For g++ you can use attribute for your struct, like this:

struct  A {
    float x;
    float y;
    float z;
}__attribute__((__packed__));

It's disable struct alignment.

Comments

4

You can do that, until the compiler starts optimising, and then things go wrong.

Accessing any but the first element of a struct by using a pointer to the first element is undefined behaviour. "Undefined behaviour" means that anything can happen. The compiler may assume that there is no undefined behaviour.

There are many consequences that the compiler can deduce from that: If the compiler knows that your float* points to the first element of the struct, then it can deduce that every index to that array equals 0 (because anything else is undefined behaviour). If the compiler doesn't know this, then it can deduce that the array pointer cannot point to the struct, and changing array elements can't change struct elements and vice versa.

Can you see how this will go wrong?

2 Comments

One of the things that allowed C to win the "language wars" in the 1980s and 1990s is that implementations supported useful semantics which weren't available in other languages.
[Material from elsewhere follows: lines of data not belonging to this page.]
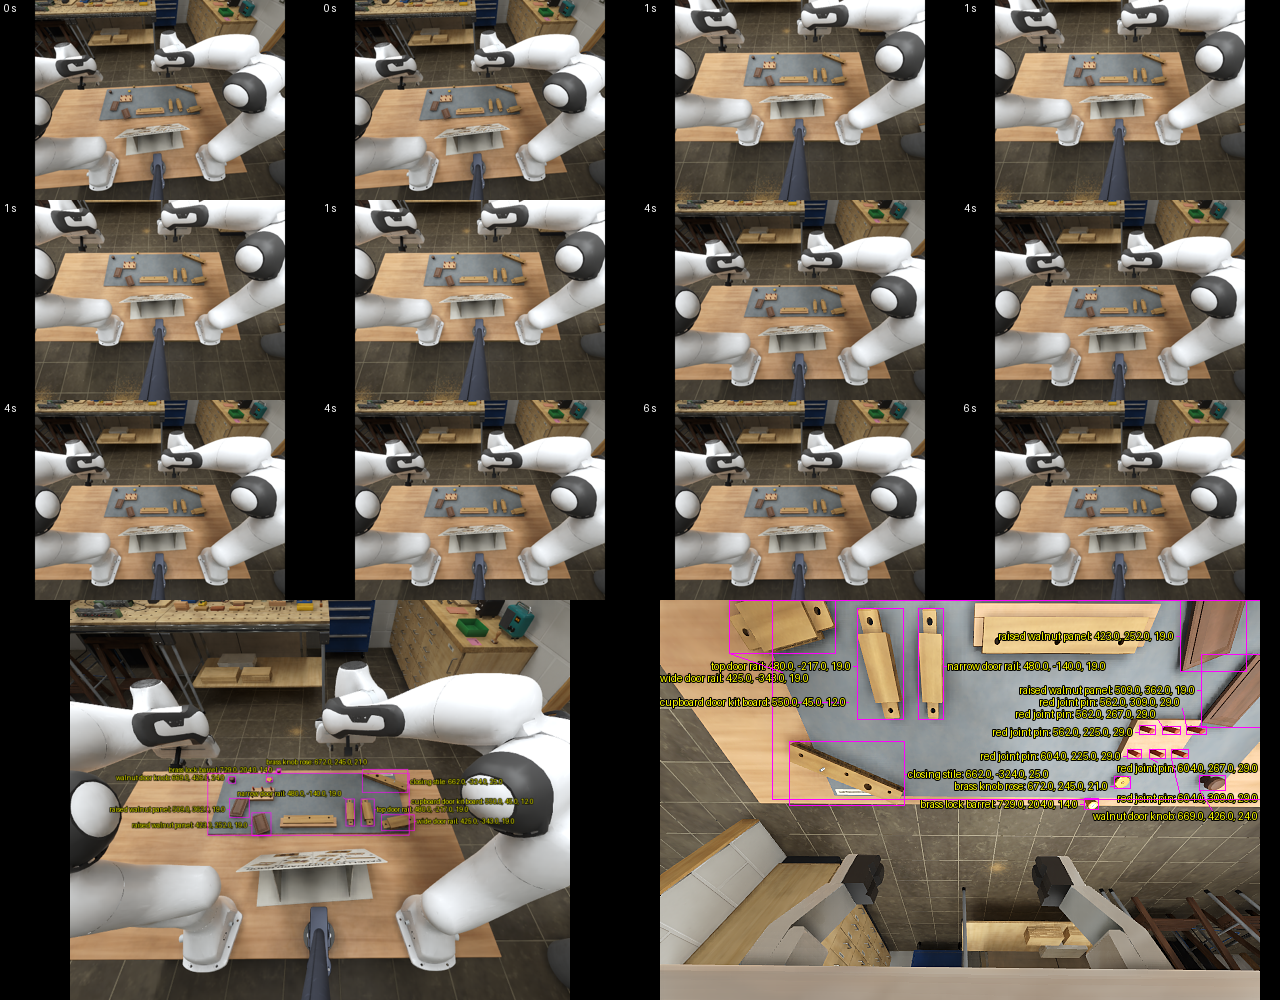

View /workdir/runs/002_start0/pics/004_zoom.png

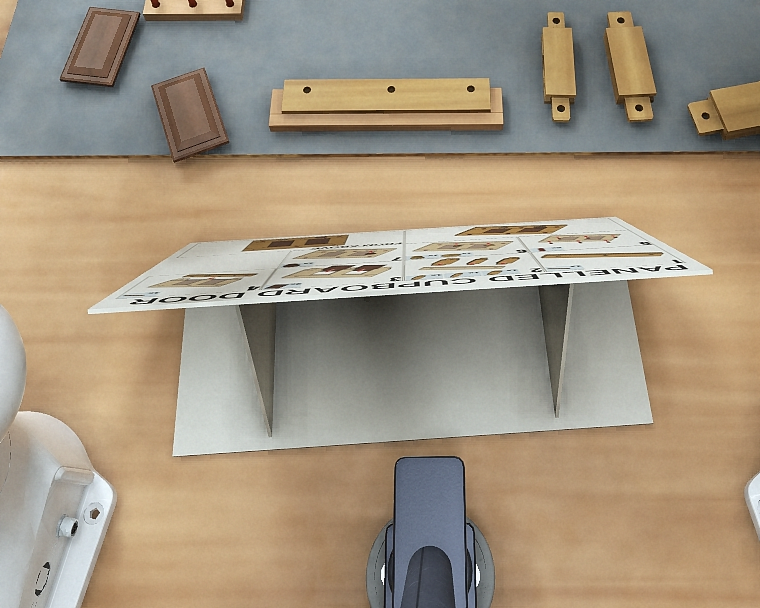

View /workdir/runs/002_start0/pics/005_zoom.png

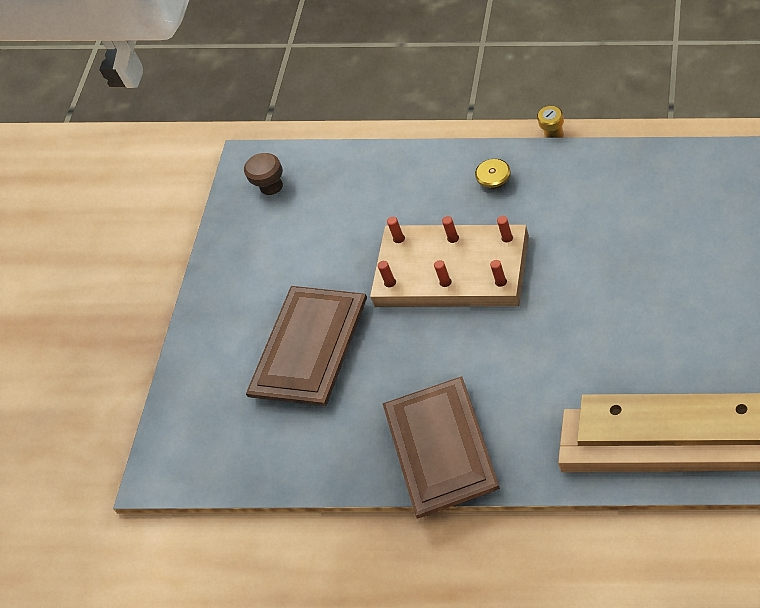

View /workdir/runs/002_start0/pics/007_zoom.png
Unfortunately, because implementations where such semantics would be useful supported them in the obvious way even though the Standard didn't require it, the authors of the Standard saw no need to define an "official" way to demand such semantics. I think your post might benefit from a more specific and realistic example, however, such as assuming that it can keep the value of one structure member cached...
...in a register across an access to the same storage using an address computed from a different member. C and C++ have somewhat different rules, but since C++ was intended to be a superset of C, the same historical issues remain relevant in C++.